Measurement: Sensors (Dec 2022)
Privacy preserving steganography based biometric authentication system for cloud computing environment
Abstract
Recently, cloud computing (CC) received significant interest among organizations and individuals. Despite the significant benefits of CC, security and privacy are considered as the major issue. Biometric authentication is commonly employed for authentication purposes and has gained attention among several researchers due to its stable and high recognition rate. Amongst the several biometric authentication models, fingerprint is treated as an effective one to achieve security and privacy. Besides, image steganographic approaches are applied in order to enhance the security of the biometric data. The state of art biometric data hiding techniques generally performs the data embedding on the region which does not encompass key features of the biometrics. With this motivation, this paper presents a privacy preserving steganography based biometric authentication system (PPS-BAS) for cloud environments. The goal of the PPS-BAS model is to hide the fingerprint image (secret image) into the eye retina image (cover image) and transmits it to the cloud in an encrypted way.
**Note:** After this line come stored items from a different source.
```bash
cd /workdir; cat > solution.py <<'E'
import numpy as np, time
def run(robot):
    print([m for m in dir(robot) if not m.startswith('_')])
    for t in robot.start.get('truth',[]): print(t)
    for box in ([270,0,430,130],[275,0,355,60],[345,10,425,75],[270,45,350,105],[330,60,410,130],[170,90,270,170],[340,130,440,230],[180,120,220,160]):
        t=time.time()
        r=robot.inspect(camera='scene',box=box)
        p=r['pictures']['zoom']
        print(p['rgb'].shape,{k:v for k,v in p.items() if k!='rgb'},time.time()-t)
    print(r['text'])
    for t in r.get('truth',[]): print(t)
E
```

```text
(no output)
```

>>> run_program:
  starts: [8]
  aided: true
The proposed PPS-BAS model involves multilevel discrete wavelet transform (DWT) technique to split the cover image in order to identify the pixel location. Besides, continuous pigeon inspired optimizer (CPIO) algorithm is applied to determine the optimal pixel points in the cover image. At the same time, a Q-learning technique is employed to extract the minutiae from the fingerprint image and is then hidden into the optimal pixel locations in the cover image. In order to further increase security, double-logistic chaotic map (DLCM) model is applied for encrypting the stego image which is then transmitted to the cloud server. After the reconstruction of the original fingerprint image (secret image), the biometric recognition process takes place using the Scaled Conjugate Gradient (SCG) based back propagation neural network (BPNN) model. A detailed simulation analysis is performed to highlight the enhanced outcomes of the proposed PPS-BAS model and the comparative results analysis ensured the betterment of the PPS-BAS model over the recent state of art biometric authentication systems.